Herrings done like this are an essential part of the Danish smørrebrød but they also work nicely with European style hors d’oeuvres. They are also excellent when eaten on their own as a starter with brown bread and butter.
Danish recipe
You can use the arenques in another Danish recipe. Make a bechamel sauce with two tablespoons each of butter and flour. When the sauce is smooth and fully cooked, add one tablespoon of vinegar, a teaspoon of prepared mustard, plus salt and pepper to taste. Leave aside until cold.
Cut into small pieces four or five fillets of arenques, three boiled potatoes, one or two pickled beetroots, two big gherkins, one Granny Smith apple and about eight heaped tablespoons of leftover roasted or boiled beef or pork.
Stir everything into the sauce and correct seasoning, if necessary. Serve on a flat rectangular or oval plate garnished with slices or quarters of hard-boiled eggs and shredded lettuce.
Sout cream salad
You can also turn the arenque fillets into a sour cream salad. Put 250grs of sour cream in a bowl, add three tablespoons of snipped chives and about 50grs of chopped white onion.

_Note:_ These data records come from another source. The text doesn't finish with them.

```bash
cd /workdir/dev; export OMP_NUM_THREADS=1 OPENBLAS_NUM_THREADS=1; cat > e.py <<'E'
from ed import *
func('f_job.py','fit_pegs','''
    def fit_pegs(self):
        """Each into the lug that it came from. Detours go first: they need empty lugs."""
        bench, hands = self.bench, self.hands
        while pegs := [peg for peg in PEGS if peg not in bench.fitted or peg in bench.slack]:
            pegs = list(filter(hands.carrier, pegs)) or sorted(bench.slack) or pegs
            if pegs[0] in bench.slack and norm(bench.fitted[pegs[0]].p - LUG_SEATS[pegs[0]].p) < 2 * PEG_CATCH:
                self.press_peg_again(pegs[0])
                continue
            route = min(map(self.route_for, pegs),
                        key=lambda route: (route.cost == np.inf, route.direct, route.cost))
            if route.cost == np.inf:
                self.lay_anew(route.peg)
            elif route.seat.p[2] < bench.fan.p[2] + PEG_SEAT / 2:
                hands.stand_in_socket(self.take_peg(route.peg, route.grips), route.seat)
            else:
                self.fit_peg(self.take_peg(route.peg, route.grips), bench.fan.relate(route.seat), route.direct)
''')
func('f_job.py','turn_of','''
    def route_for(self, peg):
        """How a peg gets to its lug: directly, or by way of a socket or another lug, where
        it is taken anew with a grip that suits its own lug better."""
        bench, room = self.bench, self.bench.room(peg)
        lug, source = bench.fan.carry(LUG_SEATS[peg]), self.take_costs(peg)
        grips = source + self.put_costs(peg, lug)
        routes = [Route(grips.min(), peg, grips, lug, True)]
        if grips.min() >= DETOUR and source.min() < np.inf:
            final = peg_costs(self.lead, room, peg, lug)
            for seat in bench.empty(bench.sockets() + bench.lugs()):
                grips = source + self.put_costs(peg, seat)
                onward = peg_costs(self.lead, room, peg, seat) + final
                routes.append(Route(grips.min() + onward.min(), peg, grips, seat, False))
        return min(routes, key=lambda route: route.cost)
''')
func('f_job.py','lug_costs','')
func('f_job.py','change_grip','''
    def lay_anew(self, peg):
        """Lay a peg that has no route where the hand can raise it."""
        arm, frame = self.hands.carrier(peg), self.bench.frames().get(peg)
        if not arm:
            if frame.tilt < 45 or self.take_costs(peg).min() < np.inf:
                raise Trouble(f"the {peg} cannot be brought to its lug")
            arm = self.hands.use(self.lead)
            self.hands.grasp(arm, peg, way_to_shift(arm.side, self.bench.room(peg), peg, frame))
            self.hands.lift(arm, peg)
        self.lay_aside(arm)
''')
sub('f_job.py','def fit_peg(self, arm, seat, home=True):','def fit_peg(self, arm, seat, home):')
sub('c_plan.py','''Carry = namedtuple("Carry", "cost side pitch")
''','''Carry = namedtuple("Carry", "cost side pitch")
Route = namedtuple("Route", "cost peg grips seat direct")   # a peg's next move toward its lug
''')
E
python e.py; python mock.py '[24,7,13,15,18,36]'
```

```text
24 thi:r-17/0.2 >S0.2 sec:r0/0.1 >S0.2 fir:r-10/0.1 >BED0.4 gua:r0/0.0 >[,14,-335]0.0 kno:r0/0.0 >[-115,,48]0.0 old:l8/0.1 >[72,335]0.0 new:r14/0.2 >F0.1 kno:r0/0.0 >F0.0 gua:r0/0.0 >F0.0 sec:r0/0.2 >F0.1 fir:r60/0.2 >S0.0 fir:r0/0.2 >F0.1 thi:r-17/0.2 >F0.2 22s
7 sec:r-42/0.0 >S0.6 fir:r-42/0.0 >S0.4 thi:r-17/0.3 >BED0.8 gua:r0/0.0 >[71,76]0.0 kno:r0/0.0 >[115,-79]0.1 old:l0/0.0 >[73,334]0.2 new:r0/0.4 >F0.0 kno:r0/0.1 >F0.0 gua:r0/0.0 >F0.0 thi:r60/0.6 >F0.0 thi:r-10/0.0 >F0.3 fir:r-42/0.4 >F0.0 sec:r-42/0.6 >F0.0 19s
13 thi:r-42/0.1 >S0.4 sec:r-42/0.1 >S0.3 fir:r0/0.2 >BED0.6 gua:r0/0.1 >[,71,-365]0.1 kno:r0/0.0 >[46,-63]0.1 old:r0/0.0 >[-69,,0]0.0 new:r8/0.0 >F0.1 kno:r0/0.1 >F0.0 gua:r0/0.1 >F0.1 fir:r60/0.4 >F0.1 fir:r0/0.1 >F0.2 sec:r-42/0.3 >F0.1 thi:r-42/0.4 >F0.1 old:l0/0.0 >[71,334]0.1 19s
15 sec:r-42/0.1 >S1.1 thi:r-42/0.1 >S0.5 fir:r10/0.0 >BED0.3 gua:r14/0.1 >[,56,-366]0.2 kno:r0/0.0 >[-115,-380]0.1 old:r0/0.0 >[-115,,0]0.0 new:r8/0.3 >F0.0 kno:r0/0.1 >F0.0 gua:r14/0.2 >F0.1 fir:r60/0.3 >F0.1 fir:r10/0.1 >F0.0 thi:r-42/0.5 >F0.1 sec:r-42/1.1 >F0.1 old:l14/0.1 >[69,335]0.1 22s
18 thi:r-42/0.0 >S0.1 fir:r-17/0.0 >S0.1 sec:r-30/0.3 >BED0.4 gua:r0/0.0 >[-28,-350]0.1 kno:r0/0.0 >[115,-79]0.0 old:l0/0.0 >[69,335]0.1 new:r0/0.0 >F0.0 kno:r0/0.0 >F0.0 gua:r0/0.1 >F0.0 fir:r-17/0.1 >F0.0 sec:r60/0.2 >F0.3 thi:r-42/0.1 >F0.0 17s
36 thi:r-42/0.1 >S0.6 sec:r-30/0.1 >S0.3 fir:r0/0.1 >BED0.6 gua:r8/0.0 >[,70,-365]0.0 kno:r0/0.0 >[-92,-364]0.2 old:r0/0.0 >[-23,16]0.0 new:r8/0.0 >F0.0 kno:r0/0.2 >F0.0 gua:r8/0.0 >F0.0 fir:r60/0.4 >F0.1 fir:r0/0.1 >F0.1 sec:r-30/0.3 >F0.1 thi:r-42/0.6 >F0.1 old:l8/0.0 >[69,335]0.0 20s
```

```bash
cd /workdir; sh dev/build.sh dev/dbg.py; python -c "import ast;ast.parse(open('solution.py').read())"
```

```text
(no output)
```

Season the mixture with lemon juice and Worcestershire sauce to taste, plus prepared mustard, sugar, cayenne and freshly ground black pepper. Cut arenque fillets into smallish pieces, stir them into the mixture and leave it in the fridge for 12 hours. Before serving, sprinkle with snipped fresh dillweed (eneldo fresco).
With a jar of prepared horseradish you can make another very simple kind of cream salad. Add some prepared horseradish to 300grs of cream — the amount will depend on how hot the horseradish is and how hot you want the salad to be. Start with a little and continue until it tastes right for you.
Season with sugar and salt (bearing in mind the saltiness of the arenques) and lemon juice to taste. Stir in pieces of arenques and leave it in the fridge for about 12 hours. Just before serving, sprinkle with finely chopped parsley.